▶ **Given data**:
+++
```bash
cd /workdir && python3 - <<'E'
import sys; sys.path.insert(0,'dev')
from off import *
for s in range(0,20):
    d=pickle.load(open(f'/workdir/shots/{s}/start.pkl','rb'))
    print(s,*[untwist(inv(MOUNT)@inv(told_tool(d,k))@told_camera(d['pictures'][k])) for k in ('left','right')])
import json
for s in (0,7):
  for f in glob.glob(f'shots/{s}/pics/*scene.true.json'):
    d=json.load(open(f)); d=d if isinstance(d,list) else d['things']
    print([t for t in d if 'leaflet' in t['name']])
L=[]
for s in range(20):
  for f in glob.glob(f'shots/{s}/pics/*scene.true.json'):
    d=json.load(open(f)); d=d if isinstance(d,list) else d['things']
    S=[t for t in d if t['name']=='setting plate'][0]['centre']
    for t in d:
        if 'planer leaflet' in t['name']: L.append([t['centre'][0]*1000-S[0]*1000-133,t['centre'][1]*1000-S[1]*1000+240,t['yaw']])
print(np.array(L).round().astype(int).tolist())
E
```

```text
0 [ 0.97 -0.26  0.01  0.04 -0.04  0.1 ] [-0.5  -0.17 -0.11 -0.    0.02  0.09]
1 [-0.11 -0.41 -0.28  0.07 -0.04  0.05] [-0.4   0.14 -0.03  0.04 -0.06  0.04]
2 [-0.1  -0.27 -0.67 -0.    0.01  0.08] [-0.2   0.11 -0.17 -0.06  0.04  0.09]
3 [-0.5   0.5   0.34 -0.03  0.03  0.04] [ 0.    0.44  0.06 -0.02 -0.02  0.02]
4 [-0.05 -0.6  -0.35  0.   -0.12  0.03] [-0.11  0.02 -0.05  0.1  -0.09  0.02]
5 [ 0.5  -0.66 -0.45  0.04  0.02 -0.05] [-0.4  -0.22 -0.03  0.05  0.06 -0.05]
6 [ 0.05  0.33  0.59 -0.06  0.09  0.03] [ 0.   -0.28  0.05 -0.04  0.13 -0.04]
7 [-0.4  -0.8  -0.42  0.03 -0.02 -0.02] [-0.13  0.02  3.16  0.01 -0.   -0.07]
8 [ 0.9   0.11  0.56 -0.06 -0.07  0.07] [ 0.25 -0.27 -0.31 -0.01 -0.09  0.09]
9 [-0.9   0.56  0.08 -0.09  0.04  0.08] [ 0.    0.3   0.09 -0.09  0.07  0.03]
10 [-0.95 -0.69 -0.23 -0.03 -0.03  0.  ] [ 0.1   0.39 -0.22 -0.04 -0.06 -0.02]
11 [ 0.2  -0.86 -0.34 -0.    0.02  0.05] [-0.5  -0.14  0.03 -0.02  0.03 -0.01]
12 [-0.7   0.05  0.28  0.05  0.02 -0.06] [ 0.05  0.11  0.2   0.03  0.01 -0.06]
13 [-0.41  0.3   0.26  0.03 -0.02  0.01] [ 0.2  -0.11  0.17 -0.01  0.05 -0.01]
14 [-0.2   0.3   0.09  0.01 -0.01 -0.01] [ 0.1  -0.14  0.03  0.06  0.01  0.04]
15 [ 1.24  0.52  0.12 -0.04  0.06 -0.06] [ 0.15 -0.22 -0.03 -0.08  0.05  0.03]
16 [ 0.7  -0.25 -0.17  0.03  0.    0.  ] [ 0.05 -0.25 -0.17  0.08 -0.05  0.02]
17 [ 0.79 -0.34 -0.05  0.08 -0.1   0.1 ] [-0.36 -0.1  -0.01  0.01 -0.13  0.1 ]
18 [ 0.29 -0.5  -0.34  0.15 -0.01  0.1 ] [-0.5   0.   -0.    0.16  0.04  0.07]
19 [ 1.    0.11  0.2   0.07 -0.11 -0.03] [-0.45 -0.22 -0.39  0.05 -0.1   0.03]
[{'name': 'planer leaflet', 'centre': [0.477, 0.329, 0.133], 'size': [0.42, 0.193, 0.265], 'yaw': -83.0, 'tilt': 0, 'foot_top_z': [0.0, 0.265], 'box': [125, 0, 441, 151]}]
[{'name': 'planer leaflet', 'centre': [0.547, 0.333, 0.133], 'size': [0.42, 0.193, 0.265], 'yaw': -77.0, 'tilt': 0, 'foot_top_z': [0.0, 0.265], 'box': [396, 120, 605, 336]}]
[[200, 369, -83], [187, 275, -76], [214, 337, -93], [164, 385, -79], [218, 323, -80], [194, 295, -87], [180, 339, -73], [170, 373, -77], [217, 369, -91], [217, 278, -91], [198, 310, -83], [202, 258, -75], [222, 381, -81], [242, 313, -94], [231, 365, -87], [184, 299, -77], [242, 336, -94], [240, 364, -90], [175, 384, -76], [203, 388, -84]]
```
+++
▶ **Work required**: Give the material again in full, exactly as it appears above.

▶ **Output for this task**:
```bash
cd /workdir && python3 - <<'E'
import sys; sys.path.insert(0,'dev')
from off import *
for s in range(0,20):
    d=pickle.load(open(f'/workdir/shots/{s}/start.pkl','rb'))
    print(s,*[untwist(inv(MOUNT)@inv(told_tool(d,k))@told_camera(d['pictures'][k])) for k in ('left','right')])
import json
for s in (0,7):
  for f in glob.glob(f'shots/{s}/pics/*scene.true.json'):
    d=json.load(open(f)); d=d if isinstance(d,list) else d['things']
    print([t for t in d if 'leaflet' in t['name']])
L=[]
for s in range(20):
  for f in glob.glob(f'shots/{s}/pics/*scene.true.json'):
    d=json.load(open(f)); d=d if isinstance(d,list) else d['things']
    S=[t for t in d if t['name']=='setting plate'][0]['centre']
    for t in d:
        if 'planer leaflet' in t['name']: L.append([t['centre'][0]*1000-S[0]*1000-133,t['centre'][1]*1000-S[1]*1000+240,t['yaw']])
print(np.array(L).round().astype(int).tolist())
E
```

```text
0 [ 0.97 -0.26  0.01  0.04 -0.04  0.1 ] [-0.5  -0.17 -0.11 -0.    0.02  0.09]
1 [-0.11 -0.41 -0.28  0.07 -0.04  0.05] [-0.4   0.14 -0.03  0.04 -0.06  0.04]
2 [-0.1  -0.27 -0.67 -0.    0.01  0.08] [-0.2   0.11 -0.17 -0.06  0.04  0.09]
3 [-0.5   0.5   0.34 -0.03  0.03  0.04] [ 0.    0.44  0.06 -0.02 -0.02  0.02]
4 [-0.05 -0.6  -0.35  0.   -0.12  0.03] [-0.11  0.02 -0.05  0.1  -0.09  0.02]
5 [ 0.5  -0.66 -0.45  0.04  0.02 -0.05] [-0.4  -0.22 -0.03  0.05  0.06 -0.05]
6 [ 0.05  0.33  0.59 -0.06  0.09  0.03] [ 0.   -0.28  0.05 -0.04  0.13 -0.04]
7 [-0.4  -0.8  -0.42  0.03 -0.02 -0.02] [-0.13  0.02  3.16  0.01 -0.   -0.07]
8 [ 0.9   0.11  0.56 -0.06 -0.07  0.07] [ 0.25 -0.27 -0.31 -0.01 -0.09  0.09]
9 [-0.9   0.56  0.08 -0.09  0.04  0.08] [ 0.    0.3   0.09 -0.09  0.07  0.03]
10 [-0.95 -0.69 -0.23 -0.03 -0.03  0.  ] [ 0.1   0.39 -0.22 -0.04 -0.06 -0.02]
11 [ 0.2  -0.86 -0.34 -0.    0.02  0.05] [-0.5  -0.14  0.03 -0.02  0.03 -0.01]
12 [-0.7   0.05  0.28  0.05  0.02 -0.06] [ 0.05  0.11  0.2   0.03  0.01 -0.06]
13 [-0.41  0.3   0.26  0.03 -0.02  0.01] [ 0.2  -0.11  0.17 -0.01  0.05 -0.01]
14 [-0.2   0.3   0.09  0.01 -0.01 -0.01] [ 0.1  -0.14  0.03  0.06  0.01  0.04]
15 [ 1.24  0.52  0.12 -0.04  0.06 -0.06] [ 0.15 -0.22 -0.03 -0.08  0.05  0.03]
16 [ 0.7  -0.25 -0.17  0.03  0.    0.  ] [ 0.05 -0.25 -0.17  0.08 -0.05  0.02]
17 [ 0.79 -0.34 -0.05  0.08 -0.1   0.1 ] [-0.36 -0.1  -0.01  0.01 -0.13  0.1 ]
18 [ 0.29 -0.5  -0.34  0.15 -0.01  0.1 ] [-0.5   0.   -0.    0.16  0.04  0.07]
19 [ 1.    0.11  0.2   0.07 -0.11 -0.03] [-0.45 -0.22 -0.39  0.05 -0.1   0.03]
[{'name': 'planer leaflet', 'centre': [0.477, 0.329, 0.133], 'size': [0.42, 0.193, 0.265], 'yaw': -83.0, 'tilt': 0, 'foot_top_z': [0.0, 0.265], 'box': [125, 0, 441, 151]}]
[{'name': 'planer leaflet', 'centre': [0.547, 0.333, 0.133], 'size': [0.42, 0.193, 0.265], 'yaw': -77.0, 'tilt': 0, 'foot_top_z': [0.0, 0.265], 'box': [396, 120, 605, 336]}]
[[200, 369, -83], [187, 275, -76], [214, 337, -93], [164, 385, -79], [218, 323, -80], [194, 295, -87], [180, 339, -73], [170, 373, -77], [217, 369, -91], [217, 278, -91], [198, 310, -83], [202, 258, -75], [222, 381, -81], [242, 313, -94], [231, 365, -87], [184, 299, -77], [242, 336, -94], [240, 364, -90], [175, 384, -76], [203, 388, -84]]
```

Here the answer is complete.